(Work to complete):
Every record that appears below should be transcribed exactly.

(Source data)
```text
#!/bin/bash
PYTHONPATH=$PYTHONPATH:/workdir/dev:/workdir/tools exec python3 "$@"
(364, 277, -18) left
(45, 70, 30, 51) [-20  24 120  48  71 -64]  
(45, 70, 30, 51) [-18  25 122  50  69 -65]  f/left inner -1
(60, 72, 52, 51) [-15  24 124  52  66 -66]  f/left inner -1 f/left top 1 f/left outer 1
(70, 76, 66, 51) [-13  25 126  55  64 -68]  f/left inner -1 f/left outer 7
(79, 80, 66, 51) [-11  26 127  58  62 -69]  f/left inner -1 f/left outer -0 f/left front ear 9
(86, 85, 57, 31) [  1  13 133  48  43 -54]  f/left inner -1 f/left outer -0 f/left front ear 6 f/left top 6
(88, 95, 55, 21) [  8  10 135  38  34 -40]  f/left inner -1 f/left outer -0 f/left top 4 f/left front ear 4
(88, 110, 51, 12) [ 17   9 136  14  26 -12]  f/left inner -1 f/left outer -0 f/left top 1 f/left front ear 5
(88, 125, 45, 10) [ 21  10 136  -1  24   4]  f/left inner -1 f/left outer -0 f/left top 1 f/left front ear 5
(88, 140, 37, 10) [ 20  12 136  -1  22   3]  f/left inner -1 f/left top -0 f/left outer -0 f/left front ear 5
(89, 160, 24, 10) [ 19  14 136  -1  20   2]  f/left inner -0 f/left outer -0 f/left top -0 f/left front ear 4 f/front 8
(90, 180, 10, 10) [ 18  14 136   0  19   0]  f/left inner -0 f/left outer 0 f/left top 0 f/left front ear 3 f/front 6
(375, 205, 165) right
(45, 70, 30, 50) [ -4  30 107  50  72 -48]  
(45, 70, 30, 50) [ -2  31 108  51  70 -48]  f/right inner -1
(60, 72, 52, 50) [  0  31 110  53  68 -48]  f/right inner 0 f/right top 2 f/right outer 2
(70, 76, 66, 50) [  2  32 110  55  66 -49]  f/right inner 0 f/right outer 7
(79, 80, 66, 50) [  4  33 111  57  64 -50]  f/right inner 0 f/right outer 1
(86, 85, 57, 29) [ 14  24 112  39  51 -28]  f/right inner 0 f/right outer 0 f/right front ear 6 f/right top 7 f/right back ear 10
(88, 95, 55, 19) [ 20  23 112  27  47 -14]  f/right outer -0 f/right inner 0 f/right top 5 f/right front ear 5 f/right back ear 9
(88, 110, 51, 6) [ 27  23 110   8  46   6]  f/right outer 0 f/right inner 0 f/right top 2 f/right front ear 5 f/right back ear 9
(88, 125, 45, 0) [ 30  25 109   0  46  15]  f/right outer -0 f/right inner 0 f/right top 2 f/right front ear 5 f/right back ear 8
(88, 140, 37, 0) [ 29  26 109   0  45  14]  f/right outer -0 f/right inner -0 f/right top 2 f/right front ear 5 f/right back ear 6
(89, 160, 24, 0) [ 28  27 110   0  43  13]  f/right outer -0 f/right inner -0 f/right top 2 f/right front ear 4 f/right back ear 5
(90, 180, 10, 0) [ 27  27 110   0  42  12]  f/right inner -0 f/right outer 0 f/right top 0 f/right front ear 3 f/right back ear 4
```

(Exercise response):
```text
#!/bin/bash
PYTHONPATH=$PYTHONPATH:/workdir/dev:/workdir/tools exec python3 "$@"
(364, 277, -18) left
(45, 70, 30, 51) [-20  24 120  48  71 -64]  
(45, 70, 30, 51) [-18  25 122  50  69 -65]  f/left inner -1
(60, 72, 52, 51) [-15  24 124  52  66 -66]  f/left inner -1 f/left top 1 f/left outer 1
(70, 76, 66, 51) [-13  25 126  55  64 -68]  f/left inner -1 f/left outer 7
(79, 80, 66, 51) [-11  26 127  58  62 -69]  f/left inner -1 f/left outer -0 f/left front ear 9
(86, 85, 57, 31) [  1  13 133  48  43 -54]  f/left inner -1 f/left outer -0 f/left front ear 6 f/left top 6
(88, 95, 55, 21) [  8  10 135  38  34 -40]  f/left inner -1 f/left outer -0 f/left top 4 f/left front ear 4
(88, 110, 51, 12) [ 17   9 136  14  26 -12]  f/left inner -1 f/left outer -0 f/left top 1 f/left front ear 5
(88, 125, 45, 10) [ 21  10 136  -1  24   4]  f/left inner -1 f/left outer -0 f/left top 1 f/left front ear 5
(88, 140, 37, 10) [ 20  12 136  -1  22   3]  f/left inner -1 f/left top -0 f/left outer -0 f/left front ear 5
(89, 160, 24, 10) [ 19  14 136  -1  20   2]  f/left inner -0 f/left outer -0 f/left top -0 f/left front ear 4 f/front 8
(90, 180, 10, 10) [ 18  14 136   0  19   0]  f/left inner -0 f/left outer 0 f/left top 0 f/left front ear 3 f/front 6
(375, 205, 165) right
(45, 70, 30, 50) [ -4  30 107  50  72 -48]  
(45, 70, 30, 50) [ -2  31 108  51  70 -48]  f/right inner -1
(60, 72, 52, 50) [  0  31 110  53  68 -48]  f/right inner 0 f/right top 2 f/right outer 2
(70, 76, 66, 50) [  2  32 110  55  66 -49]  f/right inner 0 f/right outer 7
(79, 80, 66, 50) [  4  33 111  57  64 -50]  f/right inner 0 f/right outer 1
(86, 85, 57, 29) [ 14  24 112  39  51 -28]  f/right inner 0 f/right outer 0 f/right front ear 6 f/right top 7 f/right back ear 10
(88, 95, 55, 19) [ 20  23 112  27  47 -14]  f/right outer -0 f/right inner 0 f/right top 5 f/right front ear 5 f/right back ear 9
(88, 110, 51, 6) [ 27  23 110   8  46   6]  f/right outer 0 f/right inner 0 f/right top 2 f/right front ear 5 f/right back ear 9
(88, 125, 45, 0) [ 30  25 109   0  46  15]  f/right outer -0 f/right inner 0 f/right top 2 f/right front ear 5 f/right back ear 8
(88, 140, 37, 0) [ 29  26 109   0  45  14]  f/right outer -0 f/right inner -0 f/right top 2 f/right front ear 5 f/right back ear 6
(89, 160, 24, 0) [ 28  27 110   0  43  13]  f/right outer -0 f/right inner -0 f/right top 2 f/right front ear 4 f/right back ear 5
(90, 180, 10, 0) [ 27  27 110   0  42  12]  f/right inner -0 f/right outer 0 f/right top 0 f/right front ear 3 f/right back ear 4
```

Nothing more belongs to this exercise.